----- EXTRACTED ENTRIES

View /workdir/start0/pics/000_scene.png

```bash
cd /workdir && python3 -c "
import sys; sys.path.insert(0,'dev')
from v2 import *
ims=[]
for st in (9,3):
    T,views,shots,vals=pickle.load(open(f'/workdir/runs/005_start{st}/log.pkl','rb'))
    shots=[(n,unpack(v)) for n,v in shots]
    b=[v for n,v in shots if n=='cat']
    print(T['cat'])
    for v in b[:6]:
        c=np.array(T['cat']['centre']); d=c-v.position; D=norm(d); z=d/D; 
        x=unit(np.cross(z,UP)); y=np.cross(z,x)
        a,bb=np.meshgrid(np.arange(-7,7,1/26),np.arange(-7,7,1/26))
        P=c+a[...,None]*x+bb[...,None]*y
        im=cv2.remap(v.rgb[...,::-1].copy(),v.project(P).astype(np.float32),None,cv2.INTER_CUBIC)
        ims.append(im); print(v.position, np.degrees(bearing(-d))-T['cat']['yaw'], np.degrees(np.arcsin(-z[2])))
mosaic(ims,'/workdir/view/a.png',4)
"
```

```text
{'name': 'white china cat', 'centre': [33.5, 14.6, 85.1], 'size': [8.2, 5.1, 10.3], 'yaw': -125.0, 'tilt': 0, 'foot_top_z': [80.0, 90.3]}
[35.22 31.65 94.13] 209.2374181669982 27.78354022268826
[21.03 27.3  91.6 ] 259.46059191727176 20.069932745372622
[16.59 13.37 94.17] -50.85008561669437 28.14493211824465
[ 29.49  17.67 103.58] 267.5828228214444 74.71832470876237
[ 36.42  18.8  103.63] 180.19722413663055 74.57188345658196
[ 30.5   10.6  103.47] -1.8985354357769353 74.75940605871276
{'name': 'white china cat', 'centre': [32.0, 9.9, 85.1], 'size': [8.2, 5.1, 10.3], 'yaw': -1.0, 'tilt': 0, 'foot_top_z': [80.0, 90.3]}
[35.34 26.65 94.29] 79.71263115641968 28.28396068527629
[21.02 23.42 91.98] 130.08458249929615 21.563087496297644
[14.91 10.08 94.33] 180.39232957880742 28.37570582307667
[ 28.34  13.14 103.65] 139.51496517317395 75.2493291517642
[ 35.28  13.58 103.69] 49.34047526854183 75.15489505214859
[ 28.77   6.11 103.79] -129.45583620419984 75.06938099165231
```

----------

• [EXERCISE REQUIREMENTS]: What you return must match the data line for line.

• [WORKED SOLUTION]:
View /workdir/start0/pics/000_scene.png

```bash
cd /workdir && python3 -c "
import sys; sys.path.insert(0,'dev')
from v2 import *
ims=[]
for st in (9,3):
    T,views,shots,vals=pickle.load(open(f'/workdir/runs/005_start{st}/log.pkl','rb'))
    shots=[(n,unpack(v)) for n,v in shots]
    b=[v for n,v in shots if n=='cat']
    print(T['cat'])
    for v in b[:6]:
        c=np.array(T['cat']['centre']); d=c-v.position; D=norm(d); z=d/D; 
        x=unit(np.cross(z,UP)); y=np.cross(z,x)
        a,bb=np.meshgrid(np.arange(-7,7,1/26),np.arange(-7,7,1/26))
        P=c+a[...,None]*x+bb[...,None]*y
        im=cv2.remap(v.rgb[...,::-1].copy(),v.project(P).astype(np.float32),None,cv2.INTER_CUBIC)
        ims.append(im); print(v.position, np.degrees(bearing(-d))-T['cat']['yaw'], np.degrees(np.arcsin(-z[2])))
mosaic(ims,'/workdir/view/a.png',4)
"
```

```text
{'name': 'white china cat', 'centre': [33.5, 14.6, 85.1], 'size': [8.2, 5.1, 10.3], 'yaw': -125.0, 'tilt': 0, 'foot_top_z': [80.0, 90.3]}
[35.22 31.65 94.13] 209.2374181669982 27.78354022268826
[21.03 27.3  91.6 ] 259.46059191727176 20.069932745372622
[16.59 13.37 94.17] -50.85008561669437 28.14493211824465
[ 29.49  17.67 103.58] 267.5828228214444 74.71832470876237
[ 36.42  18.8  103.63] 180.19722413663055 74.57188345658196
[ 30.5   10.6  103.47] -1.8985354357769353 74.75940605871276
{'name': 'white china cat', 'centre': [32.0, 9.9, 85.1], 'size': [8.2, 5.1, 10.3], 'yaw': -1.0, 'tilt': 0, 'foot_top_z': [80.0, 90.3]}
[35.34 26.65 94.29] 79.71263115641968 28.28396068527629
[21.02 23.42 91.98] 130.08458249929615 21.563087496297644
[14.91 10.08 94.33] 180.39232957880742 28.37570582307667
[ 28.34  13.14 103.65] 139.51496517317395 75.2493291517642
[ 35.28  13.58 103.69] 49.34047526854183 75.15489505214859
[ 28.77   6.11 103.79] -129.45583620419984 75.06938099165231
```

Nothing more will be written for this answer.